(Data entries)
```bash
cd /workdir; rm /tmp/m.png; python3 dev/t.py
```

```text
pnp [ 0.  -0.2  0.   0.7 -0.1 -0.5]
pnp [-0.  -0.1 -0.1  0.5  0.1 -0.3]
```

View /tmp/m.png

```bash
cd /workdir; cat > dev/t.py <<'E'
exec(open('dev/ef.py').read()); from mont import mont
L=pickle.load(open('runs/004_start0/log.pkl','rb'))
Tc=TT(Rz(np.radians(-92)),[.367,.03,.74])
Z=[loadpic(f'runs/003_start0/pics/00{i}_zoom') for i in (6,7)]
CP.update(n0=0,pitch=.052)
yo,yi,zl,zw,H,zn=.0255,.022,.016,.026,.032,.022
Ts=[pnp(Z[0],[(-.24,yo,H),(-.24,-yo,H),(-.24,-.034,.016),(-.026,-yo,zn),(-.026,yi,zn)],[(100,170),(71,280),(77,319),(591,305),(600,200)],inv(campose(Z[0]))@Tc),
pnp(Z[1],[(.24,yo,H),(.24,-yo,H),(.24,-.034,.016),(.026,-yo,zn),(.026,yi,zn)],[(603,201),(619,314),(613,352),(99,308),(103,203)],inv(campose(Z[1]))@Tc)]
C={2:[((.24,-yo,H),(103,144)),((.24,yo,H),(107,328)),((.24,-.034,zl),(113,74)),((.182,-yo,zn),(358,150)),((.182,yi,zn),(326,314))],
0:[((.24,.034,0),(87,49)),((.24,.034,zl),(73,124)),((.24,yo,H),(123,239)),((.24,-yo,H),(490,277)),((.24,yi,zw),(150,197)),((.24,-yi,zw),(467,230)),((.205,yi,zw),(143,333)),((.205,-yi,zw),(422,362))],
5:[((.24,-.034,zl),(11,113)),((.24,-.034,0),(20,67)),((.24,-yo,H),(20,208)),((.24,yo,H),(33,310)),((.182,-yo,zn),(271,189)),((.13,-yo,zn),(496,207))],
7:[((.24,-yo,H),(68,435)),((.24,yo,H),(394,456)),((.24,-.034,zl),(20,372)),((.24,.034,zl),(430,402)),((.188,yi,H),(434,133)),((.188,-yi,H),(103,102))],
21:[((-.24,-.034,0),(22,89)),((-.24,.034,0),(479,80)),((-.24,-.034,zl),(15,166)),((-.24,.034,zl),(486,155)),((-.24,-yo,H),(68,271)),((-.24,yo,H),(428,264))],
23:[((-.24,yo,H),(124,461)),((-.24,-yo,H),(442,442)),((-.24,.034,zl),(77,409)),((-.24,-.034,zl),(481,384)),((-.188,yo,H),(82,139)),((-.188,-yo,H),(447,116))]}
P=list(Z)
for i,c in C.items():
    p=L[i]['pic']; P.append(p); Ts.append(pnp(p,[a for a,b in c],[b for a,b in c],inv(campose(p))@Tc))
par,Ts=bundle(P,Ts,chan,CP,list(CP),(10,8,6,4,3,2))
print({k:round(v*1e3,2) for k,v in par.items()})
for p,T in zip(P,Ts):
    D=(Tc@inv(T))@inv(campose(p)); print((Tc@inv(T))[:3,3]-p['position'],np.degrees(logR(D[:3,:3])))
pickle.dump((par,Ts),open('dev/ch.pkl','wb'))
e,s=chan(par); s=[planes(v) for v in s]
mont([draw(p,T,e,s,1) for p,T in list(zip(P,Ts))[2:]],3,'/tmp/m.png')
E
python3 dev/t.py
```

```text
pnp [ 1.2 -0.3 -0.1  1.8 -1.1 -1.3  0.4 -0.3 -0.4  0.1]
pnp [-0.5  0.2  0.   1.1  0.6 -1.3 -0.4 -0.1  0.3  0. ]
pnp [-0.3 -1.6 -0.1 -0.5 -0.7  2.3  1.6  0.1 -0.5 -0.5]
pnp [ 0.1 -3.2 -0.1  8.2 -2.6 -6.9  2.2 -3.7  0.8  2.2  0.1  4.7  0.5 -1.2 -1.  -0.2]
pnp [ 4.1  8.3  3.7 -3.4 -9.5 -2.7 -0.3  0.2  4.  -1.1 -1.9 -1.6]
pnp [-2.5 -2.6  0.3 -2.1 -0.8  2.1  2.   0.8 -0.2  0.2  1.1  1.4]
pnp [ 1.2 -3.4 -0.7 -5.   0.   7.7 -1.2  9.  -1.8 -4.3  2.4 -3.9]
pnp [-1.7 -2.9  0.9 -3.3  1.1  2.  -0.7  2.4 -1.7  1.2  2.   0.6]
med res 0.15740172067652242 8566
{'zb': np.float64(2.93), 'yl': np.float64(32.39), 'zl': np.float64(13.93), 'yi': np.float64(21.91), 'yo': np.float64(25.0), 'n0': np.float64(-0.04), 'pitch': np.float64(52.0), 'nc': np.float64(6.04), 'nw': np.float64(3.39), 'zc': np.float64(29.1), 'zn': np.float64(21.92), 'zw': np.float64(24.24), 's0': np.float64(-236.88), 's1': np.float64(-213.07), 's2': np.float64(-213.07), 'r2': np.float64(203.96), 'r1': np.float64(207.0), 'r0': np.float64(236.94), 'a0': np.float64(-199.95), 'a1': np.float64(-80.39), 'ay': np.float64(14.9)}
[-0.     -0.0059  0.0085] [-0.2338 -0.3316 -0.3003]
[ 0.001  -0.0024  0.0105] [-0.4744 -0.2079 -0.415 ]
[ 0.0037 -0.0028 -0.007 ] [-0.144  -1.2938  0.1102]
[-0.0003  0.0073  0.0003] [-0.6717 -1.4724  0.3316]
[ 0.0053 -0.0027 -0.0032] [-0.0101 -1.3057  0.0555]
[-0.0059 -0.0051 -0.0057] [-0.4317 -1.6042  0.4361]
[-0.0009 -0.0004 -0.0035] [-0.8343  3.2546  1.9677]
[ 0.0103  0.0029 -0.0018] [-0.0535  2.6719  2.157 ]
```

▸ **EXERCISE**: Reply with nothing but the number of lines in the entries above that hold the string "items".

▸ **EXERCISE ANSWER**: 2